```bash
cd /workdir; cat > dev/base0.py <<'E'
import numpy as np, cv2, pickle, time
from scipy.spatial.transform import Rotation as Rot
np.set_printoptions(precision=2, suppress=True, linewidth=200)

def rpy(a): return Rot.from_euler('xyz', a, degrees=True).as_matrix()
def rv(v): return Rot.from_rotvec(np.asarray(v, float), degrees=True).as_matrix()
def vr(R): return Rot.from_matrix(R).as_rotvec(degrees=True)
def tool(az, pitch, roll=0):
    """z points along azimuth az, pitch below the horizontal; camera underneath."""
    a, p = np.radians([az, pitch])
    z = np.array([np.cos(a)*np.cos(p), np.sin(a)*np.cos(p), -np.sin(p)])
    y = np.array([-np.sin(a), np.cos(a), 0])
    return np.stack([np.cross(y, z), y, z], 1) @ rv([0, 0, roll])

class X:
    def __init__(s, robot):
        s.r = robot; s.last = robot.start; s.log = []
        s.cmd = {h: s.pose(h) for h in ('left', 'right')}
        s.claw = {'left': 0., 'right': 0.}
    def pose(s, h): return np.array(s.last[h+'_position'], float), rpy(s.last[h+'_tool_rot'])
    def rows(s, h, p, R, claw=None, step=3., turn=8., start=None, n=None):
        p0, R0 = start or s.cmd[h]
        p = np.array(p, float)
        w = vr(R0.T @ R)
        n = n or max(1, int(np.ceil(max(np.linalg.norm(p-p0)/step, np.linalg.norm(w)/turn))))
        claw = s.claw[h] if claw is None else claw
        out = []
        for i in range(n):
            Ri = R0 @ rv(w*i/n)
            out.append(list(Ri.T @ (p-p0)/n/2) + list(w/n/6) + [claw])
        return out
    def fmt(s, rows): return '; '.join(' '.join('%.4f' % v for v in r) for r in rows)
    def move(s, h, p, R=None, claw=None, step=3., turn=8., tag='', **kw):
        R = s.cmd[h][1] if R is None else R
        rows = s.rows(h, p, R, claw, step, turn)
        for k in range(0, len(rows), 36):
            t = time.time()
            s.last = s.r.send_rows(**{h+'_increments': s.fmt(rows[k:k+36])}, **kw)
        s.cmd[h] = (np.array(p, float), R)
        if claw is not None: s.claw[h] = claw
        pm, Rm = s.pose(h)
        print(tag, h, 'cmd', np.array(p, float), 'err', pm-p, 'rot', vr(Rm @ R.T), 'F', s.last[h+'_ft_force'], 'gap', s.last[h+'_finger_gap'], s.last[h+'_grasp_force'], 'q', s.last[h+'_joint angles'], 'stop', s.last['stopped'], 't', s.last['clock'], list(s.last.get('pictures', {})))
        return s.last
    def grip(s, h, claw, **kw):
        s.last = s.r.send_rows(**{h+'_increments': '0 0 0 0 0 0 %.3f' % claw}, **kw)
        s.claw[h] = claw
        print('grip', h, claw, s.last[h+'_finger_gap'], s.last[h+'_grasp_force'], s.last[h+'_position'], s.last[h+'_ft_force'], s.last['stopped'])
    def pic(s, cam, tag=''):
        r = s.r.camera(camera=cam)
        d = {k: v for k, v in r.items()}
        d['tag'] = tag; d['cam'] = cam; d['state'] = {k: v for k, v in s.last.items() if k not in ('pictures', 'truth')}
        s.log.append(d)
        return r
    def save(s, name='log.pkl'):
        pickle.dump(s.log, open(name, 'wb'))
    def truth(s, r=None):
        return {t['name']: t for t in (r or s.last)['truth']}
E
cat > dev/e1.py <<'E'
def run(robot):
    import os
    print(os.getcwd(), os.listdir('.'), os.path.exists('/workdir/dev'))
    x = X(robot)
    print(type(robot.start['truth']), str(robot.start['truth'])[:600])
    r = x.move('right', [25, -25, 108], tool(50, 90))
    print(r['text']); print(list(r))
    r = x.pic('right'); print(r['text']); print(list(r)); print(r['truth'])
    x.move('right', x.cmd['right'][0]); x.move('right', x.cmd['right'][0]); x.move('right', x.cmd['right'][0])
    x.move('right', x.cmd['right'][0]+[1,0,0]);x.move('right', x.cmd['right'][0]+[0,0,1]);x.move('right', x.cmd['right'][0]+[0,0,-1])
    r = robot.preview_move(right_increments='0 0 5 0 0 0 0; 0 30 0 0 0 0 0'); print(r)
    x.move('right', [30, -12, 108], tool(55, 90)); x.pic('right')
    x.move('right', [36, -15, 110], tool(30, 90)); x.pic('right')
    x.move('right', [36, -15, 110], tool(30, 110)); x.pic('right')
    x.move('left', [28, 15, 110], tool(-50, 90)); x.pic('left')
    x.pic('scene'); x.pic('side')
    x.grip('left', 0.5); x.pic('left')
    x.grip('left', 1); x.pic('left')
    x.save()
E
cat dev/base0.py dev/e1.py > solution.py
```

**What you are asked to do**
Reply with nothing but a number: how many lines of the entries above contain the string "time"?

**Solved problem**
2